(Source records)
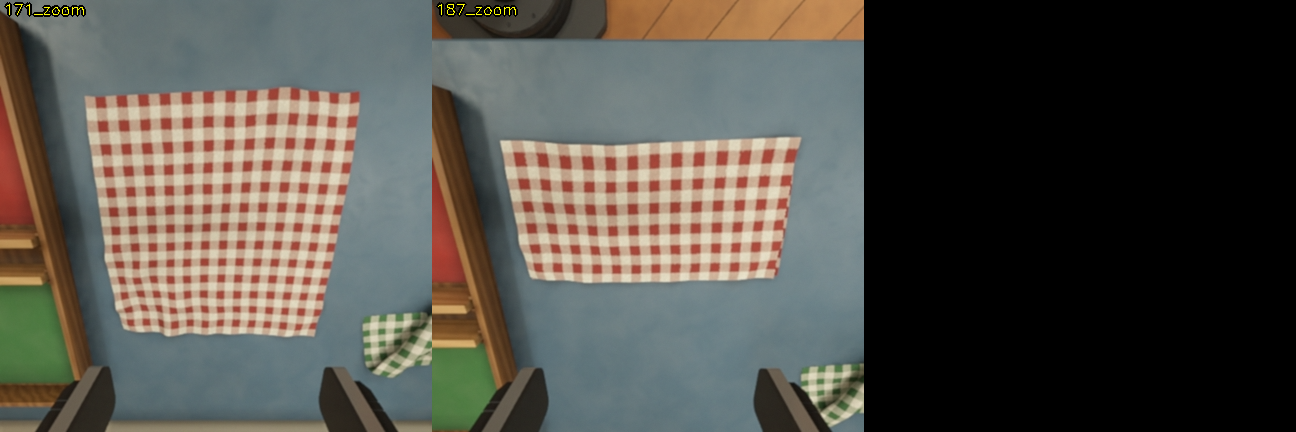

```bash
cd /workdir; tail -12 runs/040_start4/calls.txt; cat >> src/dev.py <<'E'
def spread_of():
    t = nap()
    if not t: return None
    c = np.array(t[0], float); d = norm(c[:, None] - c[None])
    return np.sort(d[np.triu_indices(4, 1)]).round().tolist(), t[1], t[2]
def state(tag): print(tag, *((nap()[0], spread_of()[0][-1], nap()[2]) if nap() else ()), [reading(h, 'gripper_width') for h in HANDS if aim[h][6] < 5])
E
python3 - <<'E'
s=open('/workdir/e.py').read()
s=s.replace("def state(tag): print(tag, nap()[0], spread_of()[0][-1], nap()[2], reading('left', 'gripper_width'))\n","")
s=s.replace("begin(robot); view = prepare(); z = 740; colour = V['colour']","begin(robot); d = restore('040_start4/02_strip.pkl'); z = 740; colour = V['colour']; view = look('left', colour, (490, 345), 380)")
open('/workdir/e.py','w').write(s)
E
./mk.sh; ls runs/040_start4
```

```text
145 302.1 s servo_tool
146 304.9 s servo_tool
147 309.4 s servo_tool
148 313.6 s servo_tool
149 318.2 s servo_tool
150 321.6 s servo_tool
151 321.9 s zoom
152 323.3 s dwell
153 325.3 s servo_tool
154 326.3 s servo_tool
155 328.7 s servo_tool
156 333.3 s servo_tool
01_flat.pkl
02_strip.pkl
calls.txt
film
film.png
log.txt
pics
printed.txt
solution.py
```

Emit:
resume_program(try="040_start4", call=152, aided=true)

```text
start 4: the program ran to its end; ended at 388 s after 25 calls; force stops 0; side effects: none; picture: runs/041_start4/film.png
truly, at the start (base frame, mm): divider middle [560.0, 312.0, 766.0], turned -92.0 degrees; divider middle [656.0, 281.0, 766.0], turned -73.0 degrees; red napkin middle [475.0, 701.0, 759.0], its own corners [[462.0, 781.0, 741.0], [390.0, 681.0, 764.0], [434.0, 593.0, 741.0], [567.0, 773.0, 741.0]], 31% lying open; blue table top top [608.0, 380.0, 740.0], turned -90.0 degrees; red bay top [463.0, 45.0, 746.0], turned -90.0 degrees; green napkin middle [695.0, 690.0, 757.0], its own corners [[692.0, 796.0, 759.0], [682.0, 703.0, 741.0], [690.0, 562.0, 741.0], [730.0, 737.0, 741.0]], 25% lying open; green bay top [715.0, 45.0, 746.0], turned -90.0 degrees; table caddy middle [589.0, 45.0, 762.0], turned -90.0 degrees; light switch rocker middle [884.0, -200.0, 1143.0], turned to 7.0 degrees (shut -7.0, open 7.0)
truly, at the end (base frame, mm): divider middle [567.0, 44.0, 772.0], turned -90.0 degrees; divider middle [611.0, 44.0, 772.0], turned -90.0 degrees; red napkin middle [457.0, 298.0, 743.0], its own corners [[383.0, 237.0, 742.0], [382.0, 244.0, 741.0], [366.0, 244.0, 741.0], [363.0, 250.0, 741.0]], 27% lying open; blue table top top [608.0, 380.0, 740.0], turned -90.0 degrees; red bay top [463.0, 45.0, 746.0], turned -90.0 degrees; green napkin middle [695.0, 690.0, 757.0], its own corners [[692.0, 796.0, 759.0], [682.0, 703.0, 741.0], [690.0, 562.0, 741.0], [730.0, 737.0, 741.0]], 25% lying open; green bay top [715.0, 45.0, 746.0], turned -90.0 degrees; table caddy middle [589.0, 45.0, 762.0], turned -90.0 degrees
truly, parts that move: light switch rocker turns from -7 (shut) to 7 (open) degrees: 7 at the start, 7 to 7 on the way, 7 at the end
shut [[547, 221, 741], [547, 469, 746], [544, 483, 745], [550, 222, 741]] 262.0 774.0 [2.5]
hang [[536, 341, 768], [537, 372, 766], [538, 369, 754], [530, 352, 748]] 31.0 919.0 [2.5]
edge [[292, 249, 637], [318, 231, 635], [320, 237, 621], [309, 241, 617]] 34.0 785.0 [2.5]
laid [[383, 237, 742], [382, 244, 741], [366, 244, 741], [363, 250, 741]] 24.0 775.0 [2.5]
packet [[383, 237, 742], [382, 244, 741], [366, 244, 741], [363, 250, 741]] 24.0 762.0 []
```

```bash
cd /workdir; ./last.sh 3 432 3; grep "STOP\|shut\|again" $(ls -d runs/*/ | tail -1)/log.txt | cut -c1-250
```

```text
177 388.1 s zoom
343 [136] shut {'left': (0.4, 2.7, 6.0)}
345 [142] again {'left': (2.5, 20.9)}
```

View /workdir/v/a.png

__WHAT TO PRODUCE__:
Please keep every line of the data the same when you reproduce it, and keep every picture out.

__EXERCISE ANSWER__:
```bash
cd /workdir; tail -12 runs/040_start4/calls.txt; cat >> src/dev.py <<'E'
def spread_of():
    t = nap()
    if not t: return None
    c = np.array(t[0], float); d = norm(c[:, None] - c[None])
    return np.sort(d[np.triu_indices(4, 1)]).round().tolist(), t[1], t[2]
def state(tag): print(tag, *((nap()[0], spread_of()[0][-1], nap()[2]) if nap() else ()), [reading(h, 'gripper_width') for h in HANDS if aim[h][6] < 5])
E
python3 - <<'E'
s=open('/workdir/e.py').read()
s=s.replace("def state(tag): print(tag, nap()[0], spread_of()[0][-1], nap()[2], reading('left', 'gripper_width'))\n","")
s=s.replace("begin(robot); view = prepare(); z = 740; colour = V['colour']","begin(robot); d = restore('040_start4/02_strip.pkl'); z = 740; colour = V['colour']; view = look('left', colour, (490, 345), 380)")
open('/workdir/e.py','w').write(s)
E
./mk.sh; ls runs/040_start4
```

```text
145 302.1 s servo_tool
146 304.9 s servo_tool
147 309.4 s servo_tool
148 313.6 s servo_tool
149 318.2 s servo_tool
150 321.6 s servo_tool
151 321.9 s zoom
152 323.3 s dwell
153 325.3 s servo_tool
154 326.3 s servo_tool
155 328.7 s servo_tool
156 333.3 s servo_tool
01_flat.pkl
02_strip.pkl
calls.txt
film
film.png
log.txt
pics
printed.txt
solution.py
```

Emit:
resume_program(try="040_start4", call=152, aided=true)

```text
start 4: the program ran to its end; ended at 388 s after 25 calls; force stops 0; side effects: none; picture: runs/041_start4/film.png
truly, at the start (base frame, mm): divider middle [560.0, 312.0, 766.0], turned -92.0 degrees; divider middle [656.0, 281.0, 766.0], turned -73.0 degrees; red napkin middle [475.0, 701.0, 759.0], its own corners [[462.0, 781.0, 741.0], [390.0, 681.0, 764.0], [434.0, 593.0, 741.0], [567.0, 773.0, 741.0]], 31% lying open; blue table top top [608.0, 380.0, 740.0], turned -90.0 degrees; red bay top [463.0, 45.0, 746.0], turned -90.0 degrees; green napkin middle [695.0, 690.0, 757.0], its own corners [[692.0, 796.0, 759.0], [682.0, 703.0, 741.0], [690.0, 562.0, 741.0], [730.0, 737.0, 741.0]], 25% lying open; green bay top [715.0, 45.0, 746.0], turned -90.0 degrees; table caddy middle [589.0, 45.0, 762.0], turned -90.0 degrees; light switch rocker middle [884.0, -200.0, 1143.0], turned to 7.0 degrees (shut -7.0, open 7.0)
truly, at the end (base frame, mm): divider middle [567.0, 44.0, 772.0], turned -90.0 degrees; divider middle [611.0, 44.0, 772.0], turned -90.0 degrees; red napkin middle [457.0, 298.0, 743.0], its own corners [[383.0, 237.0, 742.0], [382.0, 244.0, 741.0], [366.0, 244.0, 741.0], [363.0, 250.0, 741.0]], 27% lying open; blue table top top [608.0, 380.0, 740.0], turned -90.0 degrees; red bay top [463.0, 45.0, 746.0], turned -90.0 degrees; green napkin middle [695.0, 690.0, 757.0], its own corners [[692.0, 796.0, 759.0], [682.0, 703.0, 741.0], [690.0, 562.0, 741.0], [730.0, 737.0, 741.0]], 25% lying open; green bay top [715.0, 45.0, 746.0], turned -90.0 degrees; table caddy middle [589.0, 45.0, 762.0], turned -90.0 degrees
truly, parts that move: light switch rocker turns from -7 (shut) to 7 (open) degrees: 7 at the start, 7 to 7 on the way, 7 at the end
shut [[547, 221, 741], [547, 469, 746], [544, 483, 745], [550, 222, 741]] 262.0 774.0 [2.5]
hang [[536, 341, 768], [537, 372, 766], [538, 369, 754], [530, 352, 748]] 31.0 919.0 [2.5]
edge [[292, 249, 637], [318, 231, 635], [320, 237, 621], [309, 241, 617]] 34.0 785.0 [2.5]
laid [[383, 237, 742], [382, 244, 741], [366, 244, 741], [363, 250, 741]] 24.0 775.0 [2.5]
packet [[383, 237, 742], [382, 244, 741], [366, 244, 741], [363, 250, 741]] 24.0 762.0 []
```

```bash
cd /workdir; ./last.sh 3 432 3; grep "STOP\|shut\|again" $(ls -d runs/*/ | tail -1)/log.txt | cut -c1-250
```

```text
177 388.1 s zoom
343 [136] shut {'left': (0.4, 2.7, 6.0)}
345 [142] again {'left': (2.5, 20.9)}
```

View /workdir/v/a.png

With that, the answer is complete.